For a film ostensibly concerned with a criminal investigation, Police, Adjective flouts generic convention, since Porumboiu never presents us with a puzzle to solve. He’s more inclined to examine the quotidian routines of his protagonist, a quietly methodical lawman who lurks in doorways, tailing his mark, Alex (Alexandru Sabadac), from a school playground to his tenement home, always careful to remain at a safe distance and dutifully sniffing the teen’s mashed butts for traces of THC. Cristi’s weeklong stakeout has led to no revelations about the supplier’s identity or even additional evidence to support the snitch’s claim. When he’s informed that the prosecutor (Marian Ghenea) wants him to coordinate a sting operation and wrap the case, Cristi balks. He doesn’t see the need to apply the force of law for such a minor offense as possession, since it will mean a future-dashing, seven-year sentence for the youth, something he doesn’t want on his conscience. Besides, he maintains to his boss, nowhere in Europe do they arrest people for smoking joints, and the law is certain to follow. Bucharest, after all, is known as the “Little Paris.”
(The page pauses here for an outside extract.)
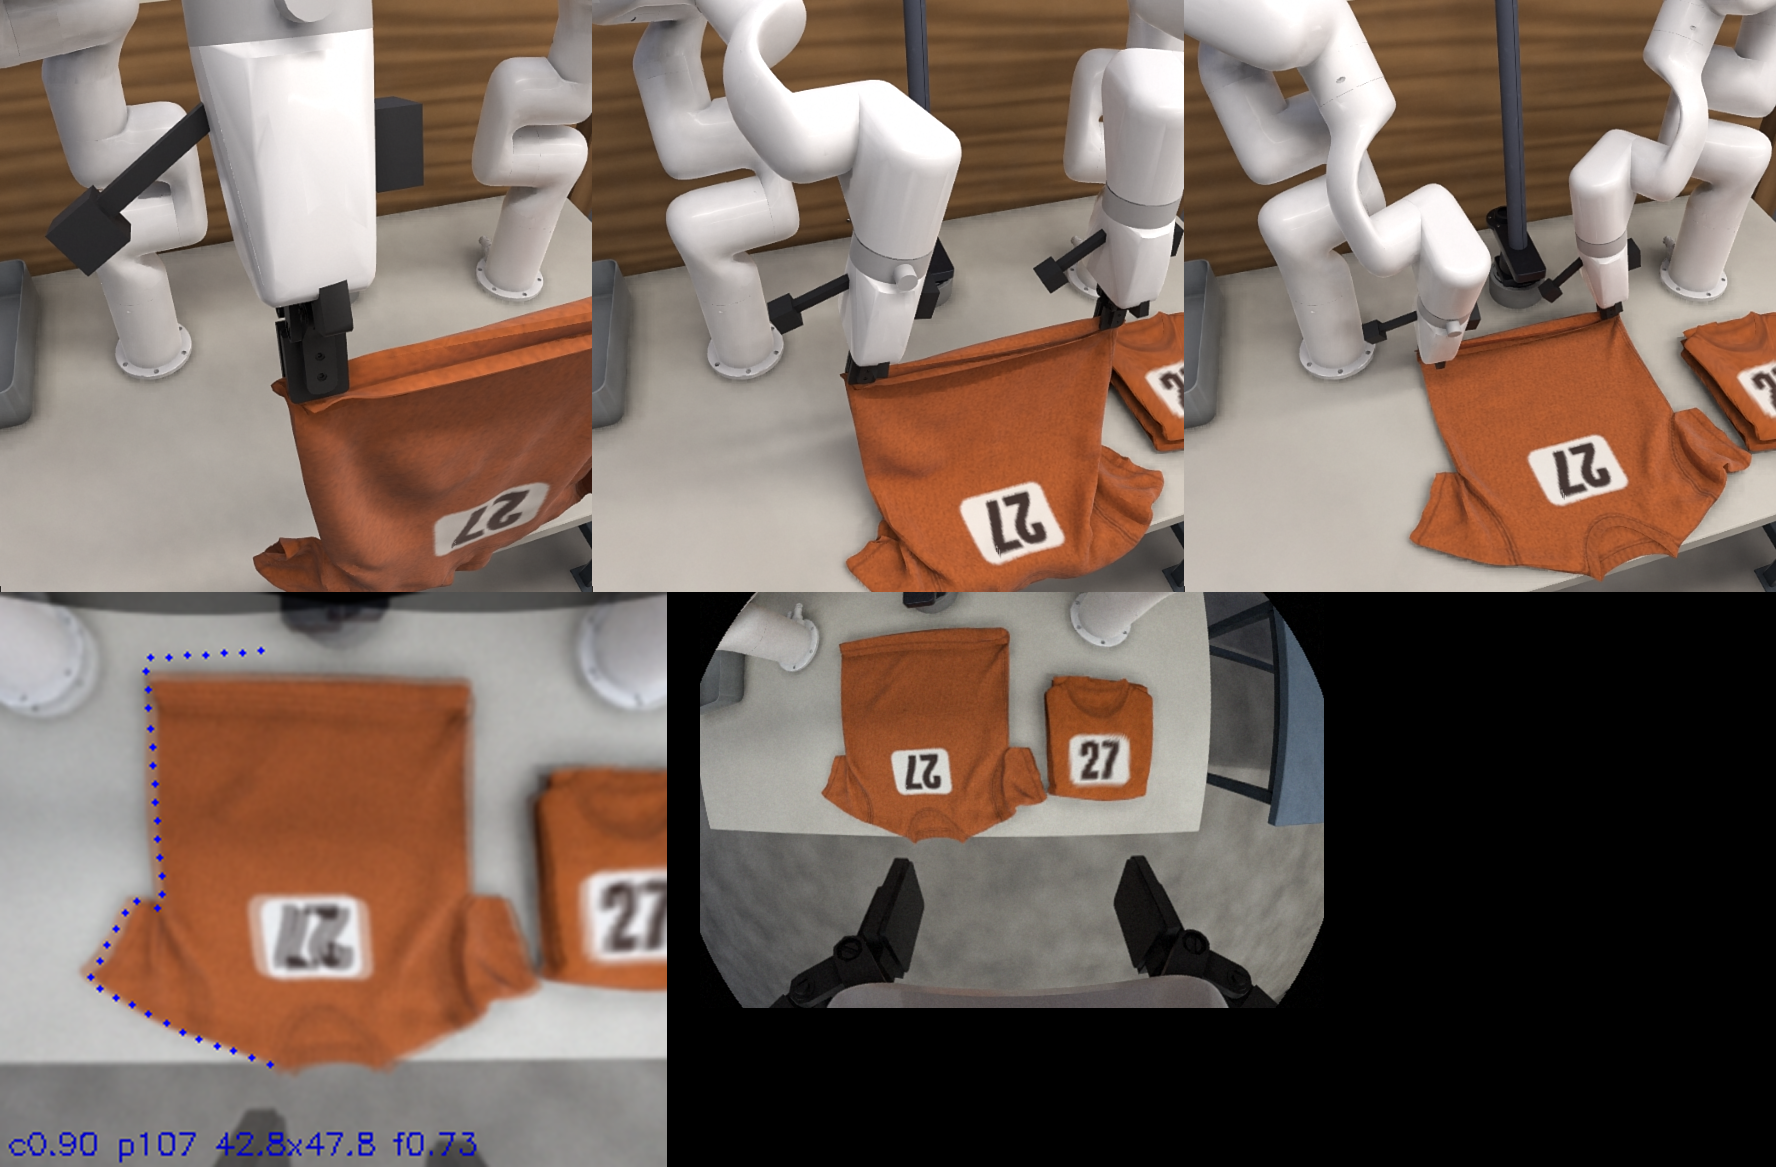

Porumboiu’s point is subtle, but clear: The times they are a-changin’. Yet, while Romania may have initiated enough financial reforms in the wake of Ceausescu to gain admission to the European Union, the nation-state’s social transition from Communist backwater to progressive liberal republic will be a slower process. This issue is reflected as well in the obsessive detailing of Cristi’s tanglings with petty bureaucracy (we see him persistently needling indifferent colleagues for license-plate checks and passport information, and matter-of-factly avoiding departmental meetings) and in the cheerless milieu where he lives and works. Shot in Porumboiu’s hometown of Vaslui by cinematographer Marius Panduru (who photographed 12:08 East of Bucharest in the same location), Police, Adjective has a quasi-documentary aesthetic, unfolding in a featureless suburb whose ramshackle streets and ragged cement edifices posit an infrastructure disappointed by time and years of neglect. Even Cristi’s office, which he shares with moronic detective Nelu (Ion Stoica), is a humble indicator of post-Soviet penury, with its cheap wooden desks, much-abused bank of rusty metal lockers, and a TRS-80-grade computer that’s never switched on.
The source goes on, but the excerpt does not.